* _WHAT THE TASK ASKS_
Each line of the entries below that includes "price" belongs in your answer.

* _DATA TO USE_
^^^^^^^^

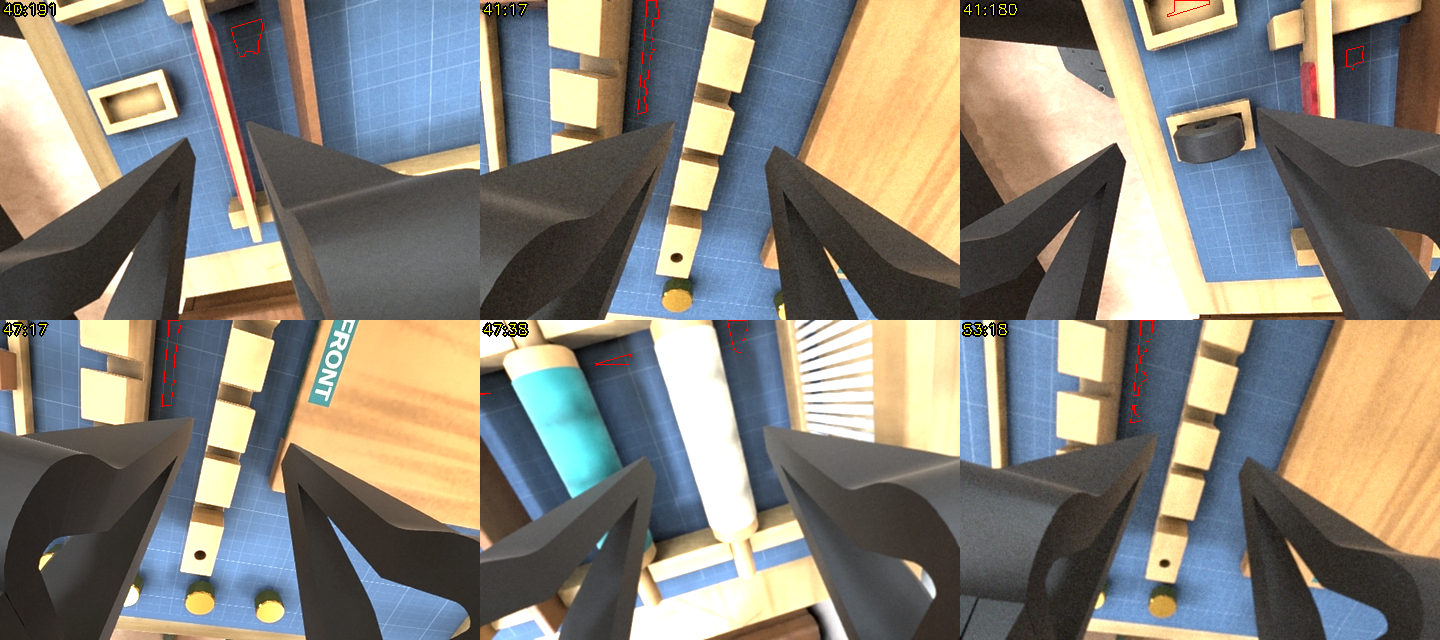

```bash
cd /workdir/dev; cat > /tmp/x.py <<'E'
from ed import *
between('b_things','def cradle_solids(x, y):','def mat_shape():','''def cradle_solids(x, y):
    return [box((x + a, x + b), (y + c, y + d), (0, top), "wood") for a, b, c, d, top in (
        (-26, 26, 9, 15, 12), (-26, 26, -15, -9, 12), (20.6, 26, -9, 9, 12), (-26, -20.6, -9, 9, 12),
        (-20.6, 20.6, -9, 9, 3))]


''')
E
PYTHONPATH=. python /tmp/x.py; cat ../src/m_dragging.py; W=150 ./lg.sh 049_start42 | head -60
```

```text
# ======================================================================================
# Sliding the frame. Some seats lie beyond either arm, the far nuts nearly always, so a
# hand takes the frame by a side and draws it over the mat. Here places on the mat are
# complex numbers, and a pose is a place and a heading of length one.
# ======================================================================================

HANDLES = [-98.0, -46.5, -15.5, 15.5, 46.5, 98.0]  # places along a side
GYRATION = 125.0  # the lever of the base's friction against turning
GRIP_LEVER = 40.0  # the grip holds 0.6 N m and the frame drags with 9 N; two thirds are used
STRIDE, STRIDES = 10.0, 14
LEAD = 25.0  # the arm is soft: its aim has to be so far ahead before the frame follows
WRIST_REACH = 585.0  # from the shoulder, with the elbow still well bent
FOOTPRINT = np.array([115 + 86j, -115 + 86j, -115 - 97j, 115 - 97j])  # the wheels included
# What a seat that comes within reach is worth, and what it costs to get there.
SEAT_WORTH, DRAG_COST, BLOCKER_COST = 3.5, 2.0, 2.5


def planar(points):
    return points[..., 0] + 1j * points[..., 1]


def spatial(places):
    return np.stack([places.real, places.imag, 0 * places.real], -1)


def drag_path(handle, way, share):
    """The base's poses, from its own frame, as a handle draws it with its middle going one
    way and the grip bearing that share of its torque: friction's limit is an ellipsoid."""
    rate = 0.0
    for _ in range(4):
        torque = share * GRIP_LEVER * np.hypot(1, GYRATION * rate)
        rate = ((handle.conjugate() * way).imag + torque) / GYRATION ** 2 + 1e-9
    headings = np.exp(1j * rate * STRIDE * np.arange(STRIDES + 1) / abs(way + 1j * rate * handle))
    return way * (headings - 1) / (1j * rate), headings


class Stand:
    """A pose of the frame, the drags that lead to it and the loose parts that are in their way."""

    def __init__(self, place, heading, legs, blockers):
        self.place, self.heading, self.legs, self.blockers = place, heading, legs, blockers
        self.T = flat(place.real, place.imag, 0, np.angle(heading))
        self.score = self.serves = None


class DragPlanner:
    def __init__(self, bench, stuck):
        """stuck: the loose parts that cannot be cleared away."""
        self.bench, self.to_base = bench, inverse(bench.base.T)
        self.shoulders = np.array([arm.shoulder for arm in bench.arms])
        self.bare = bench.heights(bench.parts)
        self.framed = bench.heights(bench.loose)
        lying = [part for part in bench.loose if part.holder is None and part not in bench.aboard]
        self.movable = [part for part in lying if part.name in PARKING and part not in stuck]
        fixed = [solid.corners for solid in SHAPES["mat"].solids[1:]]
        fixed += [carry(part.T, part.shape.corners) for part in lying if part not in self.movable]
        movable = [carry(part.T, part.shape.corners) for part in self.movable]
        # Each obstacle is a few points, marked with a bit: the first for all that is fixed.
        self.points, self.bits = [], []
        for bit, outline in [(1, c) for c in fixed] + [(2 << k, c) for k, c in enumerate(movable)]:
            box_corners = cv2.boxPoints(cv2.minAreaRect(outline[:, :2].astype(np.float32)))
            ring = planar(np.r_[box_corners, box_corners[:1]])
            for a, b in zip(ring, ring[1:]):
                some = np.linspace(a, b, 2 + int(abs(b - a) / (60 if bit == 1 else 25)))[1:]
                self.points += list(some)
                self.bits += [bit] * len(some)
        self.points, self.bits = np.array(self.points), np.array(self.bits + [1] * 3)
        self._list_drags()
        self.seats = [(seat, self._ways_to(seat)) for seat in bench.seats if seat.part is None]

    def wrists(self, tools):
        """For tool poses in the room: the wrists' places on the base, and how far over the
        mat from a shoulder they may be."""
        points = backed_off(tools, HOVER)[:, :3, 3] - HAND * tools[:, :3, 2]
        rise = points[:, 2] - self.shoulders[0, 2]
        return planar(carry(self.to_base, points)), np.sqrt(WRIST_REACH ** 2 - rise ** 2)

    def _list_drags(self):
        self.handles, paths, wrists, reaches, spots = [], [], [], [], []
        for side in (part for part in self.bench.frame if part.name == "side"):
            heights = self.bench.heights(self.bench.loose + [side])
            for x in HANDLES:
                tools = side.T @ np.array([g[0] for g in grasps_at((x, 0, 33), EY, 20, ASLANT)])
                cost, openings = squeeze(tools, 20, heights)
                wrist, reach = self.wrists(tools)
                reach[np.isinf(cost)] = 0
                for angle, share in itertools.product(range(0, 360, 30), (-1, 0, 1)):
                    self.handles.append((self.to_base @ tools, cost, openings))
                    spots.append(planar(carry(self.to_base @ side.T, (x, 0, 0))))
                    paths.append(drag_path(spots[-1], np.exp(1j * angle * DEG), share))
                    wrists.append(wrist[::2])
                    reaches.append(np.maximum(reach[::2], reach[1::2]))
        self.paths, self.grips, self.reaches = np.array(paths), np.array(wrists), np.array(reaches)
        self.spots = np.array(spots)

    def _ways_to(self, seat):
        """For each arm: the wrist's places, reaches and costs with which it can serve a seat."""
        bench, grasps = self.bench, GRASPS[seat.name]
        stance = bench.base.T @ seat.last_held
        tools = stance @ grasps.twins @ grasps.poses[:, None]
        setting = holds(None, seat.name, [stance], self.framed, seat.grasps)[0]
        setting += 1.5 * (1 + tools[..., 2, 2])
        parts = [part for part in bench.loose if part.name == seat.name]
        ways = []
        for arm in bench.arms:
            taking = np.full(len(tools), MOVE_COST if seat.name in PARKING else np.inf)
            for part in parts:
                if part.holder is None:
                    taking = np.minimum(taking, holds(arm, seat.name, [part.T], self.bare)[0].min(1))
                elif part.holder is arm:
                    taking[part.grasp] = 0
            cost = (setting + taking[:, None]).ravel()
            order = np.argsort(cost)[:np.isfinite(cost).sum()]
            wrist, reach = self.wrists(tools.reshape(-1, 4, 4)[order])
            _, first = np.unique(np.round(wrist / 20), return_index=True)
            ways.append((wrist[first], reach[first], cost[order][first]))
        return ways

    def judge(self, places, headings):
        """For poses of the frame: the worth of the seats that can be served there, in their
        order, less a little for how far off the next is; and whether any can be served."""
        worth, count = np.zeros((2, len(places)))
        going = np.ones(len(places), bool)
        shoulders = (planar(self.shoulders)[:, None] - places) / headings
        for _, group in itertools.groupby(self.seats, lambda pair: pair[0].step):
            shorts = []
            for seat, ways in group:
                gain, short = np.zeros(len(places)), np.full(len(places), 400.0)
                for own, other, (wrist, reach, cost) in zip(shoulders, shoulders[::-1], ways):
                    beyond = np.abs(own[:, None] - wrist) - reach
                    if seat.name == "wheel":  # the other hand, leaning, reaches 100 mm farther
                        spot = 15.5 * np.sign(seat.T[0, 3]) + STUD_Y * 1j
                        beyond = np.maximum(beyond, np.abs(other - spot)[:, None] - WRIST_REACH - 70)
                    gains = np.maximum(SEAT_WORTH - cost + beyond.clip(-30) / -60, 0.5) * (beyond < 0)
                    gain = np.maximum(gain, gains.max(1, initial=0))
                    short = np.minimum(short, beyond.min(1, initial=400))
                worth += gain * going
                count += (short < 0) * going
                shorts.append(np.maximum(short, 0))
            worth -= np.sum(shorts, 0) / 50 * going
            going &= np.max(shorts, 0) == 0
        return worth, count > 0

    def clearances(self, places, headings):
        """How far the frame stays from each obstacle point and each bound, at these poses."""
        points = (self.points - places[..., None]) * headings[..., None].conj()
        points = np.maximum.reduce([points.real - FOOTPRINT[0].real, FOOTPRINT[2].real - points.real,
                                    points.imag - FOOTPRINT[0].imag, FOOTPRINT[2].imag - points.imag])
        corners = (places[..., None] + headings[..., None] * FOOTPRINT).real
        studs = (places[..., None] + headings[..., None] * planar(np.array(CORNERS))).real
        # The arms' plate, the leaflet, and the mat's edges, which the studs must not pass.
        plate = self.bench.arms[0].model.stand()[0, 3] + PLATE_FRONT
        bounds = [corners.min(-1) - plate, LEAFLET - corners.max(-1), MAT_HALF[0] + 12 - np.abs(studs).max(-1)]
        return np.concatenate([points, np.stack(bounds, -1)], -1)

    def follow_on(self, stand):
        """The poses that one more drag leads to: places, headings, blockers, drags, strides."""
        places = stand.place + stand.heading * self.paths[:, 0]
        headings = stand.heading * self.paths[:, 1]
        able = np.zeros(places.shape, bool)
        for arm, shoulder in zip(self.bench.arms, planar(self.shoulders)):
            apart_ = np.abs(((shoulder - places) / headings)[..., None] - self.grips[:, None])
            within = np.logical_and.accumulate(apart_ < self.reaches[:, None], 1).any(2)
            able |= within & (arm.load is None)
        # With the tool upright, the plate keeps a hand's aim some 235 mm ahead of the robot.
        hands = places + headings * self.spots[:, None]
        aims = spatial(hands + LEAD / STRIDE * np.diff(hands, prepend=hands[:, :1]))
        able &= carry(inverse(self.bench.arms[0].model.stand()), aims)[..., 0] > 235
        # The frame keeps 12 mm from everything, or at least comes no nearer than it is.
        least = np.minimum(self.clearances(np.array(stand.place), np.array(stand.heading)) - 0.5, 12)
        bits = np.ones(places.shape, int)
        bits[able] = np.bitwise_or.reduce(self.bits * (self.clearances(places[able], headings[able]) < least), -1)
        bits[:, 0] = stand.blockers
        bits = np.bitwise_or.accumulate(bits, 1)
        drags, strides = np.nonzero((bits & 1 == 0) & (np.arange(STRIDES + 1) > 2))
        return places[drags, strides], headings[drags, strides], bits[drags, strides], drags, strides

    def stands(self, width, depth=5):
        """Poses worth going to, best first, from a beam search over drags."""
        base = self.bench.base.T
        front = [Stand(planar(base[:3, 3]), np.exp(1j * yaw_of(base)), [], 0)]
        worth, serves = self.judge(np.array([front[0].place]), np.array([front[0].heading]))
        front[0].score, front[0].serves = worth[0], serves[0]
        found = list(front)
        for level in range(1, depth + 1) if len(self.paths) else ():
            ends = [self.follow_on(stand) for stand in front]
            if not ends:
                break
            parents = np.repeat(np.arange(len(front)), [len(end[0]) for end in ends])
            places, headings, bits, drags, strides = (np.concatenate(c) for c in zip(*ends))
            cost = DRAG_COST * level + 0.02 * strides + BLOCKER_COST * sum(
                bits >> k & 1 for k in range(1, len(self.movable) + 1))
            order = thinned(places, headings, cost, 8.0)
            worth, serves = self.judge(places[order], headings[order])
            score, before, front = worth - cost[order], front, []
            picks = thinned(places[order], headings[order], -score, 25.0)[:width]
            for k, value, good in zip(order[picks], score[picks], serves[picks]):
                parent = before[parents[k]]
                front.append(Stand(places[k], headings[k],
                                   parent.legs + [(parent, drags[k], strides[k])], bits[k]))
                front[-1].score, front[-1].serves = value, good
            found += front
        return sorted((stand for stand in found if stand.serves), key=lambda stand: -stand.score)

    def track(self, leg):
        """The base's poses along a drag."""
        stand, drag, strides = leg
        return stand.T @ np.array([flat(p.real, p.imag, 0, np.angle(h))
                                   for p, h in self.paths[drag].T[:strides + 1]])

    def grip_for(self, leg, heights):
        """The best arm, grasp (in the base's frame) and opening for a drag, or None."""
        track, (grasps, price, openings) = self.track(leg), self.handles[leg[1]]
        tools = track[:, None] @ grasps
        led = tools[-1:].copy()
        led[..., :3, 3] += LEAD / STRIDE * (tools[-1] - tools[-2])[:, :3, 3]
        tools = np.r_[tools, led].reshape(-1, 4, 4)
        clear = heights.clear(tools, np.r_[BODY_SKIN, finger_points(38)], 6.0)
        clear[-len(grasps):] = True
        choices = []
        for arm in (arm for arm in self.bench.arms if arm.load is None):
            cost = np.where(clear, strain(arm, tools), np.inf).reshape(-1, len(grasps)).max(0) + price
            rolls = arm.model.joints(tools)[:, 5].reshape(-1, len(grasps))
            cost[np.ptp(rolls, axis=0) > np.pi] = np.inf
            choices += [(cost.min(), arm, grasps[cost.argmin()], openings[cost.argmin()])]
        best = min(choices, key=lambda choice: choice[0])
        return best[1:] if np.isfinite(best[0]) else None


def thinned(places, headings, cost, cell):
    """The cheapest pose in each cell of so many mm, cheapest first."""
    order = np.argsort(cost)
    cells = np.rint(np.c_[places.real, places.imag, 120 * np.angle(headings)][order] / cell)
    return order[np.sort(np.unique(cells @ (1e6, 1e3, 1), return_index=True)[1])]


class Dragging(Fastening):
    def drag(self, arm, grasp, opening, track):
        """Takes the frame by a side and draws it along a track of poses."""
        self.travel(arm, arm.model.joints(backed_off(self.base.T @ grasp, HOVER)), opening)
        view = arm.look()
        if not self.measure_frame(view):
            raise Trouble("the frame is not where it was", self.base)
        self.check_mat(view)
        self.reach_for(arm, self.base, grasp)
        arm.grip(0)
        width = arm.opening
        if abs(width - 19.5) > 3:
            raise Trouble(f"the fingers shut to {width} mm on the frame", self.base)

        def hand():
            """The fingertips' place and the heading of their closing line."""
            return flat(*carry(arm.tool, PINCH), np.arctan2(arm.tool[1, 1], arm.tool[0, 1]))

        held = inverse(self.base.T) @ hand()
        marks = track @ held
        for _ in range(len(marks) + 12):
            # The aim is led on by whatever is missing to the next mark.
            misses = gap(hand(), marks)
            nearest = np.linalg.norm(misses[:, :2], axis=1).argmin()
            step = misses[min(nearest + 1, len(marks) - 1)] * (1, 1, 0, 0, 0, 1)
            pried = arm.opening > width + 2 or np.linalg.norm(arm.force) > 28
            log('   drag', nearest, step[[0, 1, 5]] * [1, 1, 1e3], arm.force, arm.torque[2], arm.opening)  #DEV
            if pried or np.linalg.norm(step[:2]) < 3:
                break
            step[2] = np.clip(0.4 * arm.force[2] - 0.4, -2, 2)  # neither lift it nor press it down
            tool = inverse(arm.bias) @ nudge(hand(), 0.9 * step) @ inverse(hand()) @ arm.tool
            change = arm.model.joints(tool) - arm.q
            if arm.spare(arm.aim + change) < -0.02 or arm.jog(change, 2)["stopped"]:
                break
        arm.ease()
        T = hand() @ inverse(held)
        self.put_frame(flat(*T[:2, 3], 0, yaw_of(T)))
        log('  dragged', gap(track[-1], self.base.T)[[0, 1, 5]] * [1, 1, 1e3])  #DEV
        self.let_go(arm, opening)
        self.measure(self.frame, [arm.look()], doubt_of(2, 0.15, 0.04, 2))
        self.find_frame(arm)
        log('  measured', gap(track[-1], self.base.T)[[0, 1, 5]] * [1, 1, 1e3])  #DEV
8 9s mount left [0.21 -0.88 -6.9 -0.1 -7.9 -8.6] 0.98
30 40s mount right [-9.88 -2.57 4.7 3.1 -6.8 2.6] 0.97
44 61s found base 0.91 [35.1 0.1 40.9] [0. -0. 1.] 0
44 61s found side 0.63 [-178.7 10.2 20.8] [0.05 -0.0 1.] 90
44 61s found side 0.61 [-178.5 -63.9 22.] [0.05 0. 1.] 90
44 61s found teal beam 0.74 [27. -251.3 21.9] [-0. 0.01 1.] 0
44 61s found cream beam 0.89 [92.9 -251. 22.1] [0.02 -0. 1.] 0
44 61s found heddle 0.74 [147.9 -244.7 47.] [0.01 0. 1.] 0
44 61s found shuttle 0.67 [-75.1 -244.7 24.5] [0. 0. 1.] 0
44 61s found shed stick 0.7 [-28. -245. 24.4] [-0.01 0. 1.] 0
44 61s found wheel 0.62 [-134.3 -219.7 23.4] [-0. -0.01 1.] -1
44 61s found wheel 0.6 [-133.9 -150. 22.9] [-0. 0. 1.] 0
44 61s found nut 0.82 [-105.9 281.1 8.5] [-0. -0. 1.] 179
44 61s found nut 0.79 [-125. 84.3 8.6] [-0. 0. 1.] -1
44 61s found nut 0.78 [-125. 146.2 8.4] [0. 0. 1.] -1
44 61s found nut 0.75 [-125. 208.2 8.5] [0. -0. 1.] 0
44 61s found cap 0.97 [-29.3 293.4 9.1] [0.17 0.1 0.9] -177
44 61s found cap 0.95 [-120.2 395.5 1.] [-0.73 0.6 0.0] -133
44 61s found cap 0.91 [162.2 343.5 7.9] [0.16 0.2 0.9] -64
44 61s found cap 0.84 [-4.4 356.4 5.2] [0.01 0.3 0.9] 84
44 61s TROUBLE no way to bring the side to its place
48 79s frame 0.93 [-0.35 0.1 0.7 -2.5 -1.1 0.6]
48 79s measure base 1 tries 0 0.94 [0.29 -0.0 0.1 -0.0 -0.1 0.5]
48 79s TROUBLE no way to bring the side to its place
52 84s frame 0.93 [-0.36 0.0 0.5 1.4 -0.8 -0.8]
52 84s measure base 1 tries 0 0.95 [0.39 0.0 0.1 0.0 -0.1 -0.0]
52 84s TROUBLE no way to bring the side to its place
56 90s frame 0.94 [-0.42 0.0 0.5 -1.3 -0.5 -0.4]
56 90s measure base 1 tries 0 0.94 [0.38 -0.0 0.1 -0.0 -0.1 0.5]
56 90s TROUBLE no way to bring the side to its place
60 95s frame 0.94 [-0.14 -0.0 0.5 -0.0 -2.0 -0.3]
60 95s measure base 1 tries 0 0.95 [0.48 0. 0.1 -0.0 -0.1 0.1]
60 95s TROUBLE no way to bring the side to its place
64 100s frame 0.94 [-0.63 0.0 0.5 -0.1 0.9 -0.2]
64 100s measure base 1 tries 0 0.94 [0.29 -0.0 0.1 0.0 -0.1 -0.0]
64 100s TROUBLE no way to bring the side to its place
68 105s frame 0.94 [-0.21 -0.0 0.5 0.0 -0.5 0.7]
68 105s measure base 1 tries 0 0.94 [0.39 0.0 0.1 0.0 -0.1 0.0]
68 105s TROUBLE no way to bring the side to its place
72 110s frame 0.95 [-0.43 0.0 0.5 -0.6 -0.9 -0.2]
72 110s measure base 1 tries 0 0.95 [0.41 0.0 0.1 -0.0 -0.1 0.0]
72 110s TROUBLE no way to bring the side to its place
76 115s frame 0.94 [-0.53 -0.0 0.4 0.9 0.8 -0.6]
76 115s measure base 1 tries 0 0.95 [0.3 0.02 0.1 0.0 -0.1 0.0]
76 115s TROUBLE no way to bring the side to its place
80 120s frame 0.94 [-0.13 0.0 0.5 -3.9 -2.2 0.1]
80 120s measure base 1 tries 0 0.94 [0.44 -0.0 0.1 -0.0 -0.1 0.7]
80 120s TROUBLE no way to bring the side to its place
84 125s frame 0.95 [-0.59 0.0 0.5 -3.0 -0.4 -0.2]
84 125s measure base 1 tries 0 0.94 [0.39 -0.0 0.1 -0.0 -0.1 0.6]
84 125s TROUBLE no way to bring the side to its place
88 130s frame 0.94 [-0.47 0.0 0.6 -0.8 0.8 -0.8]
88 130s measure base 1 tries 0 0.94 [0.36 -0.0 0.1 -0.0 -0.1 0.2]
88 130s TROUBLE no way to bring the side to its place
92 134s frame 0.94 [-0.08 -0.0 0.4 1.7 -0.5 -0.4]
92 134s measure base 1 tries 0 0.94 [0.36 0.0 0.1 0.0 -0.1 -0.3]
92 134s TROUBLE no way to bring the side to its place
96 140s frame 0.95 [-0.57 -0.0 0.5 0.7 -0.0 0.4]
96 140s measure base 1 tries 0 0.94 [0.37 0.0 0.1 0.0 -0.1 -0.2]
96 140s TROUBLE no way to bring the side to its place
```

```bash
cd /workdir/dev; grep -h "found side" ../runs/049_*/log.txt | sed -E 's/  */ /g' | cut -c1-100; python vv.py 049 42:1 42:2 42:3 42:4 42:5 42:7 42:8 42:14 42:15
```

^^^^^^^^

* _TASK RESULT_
        track, (grasps, price, openings) = self.track(leg), self.handles[leg[1]]
            cost = np.where(clear, strain(arm, tools), np.inf).reshape(-1, len(grasps)).max(0) + price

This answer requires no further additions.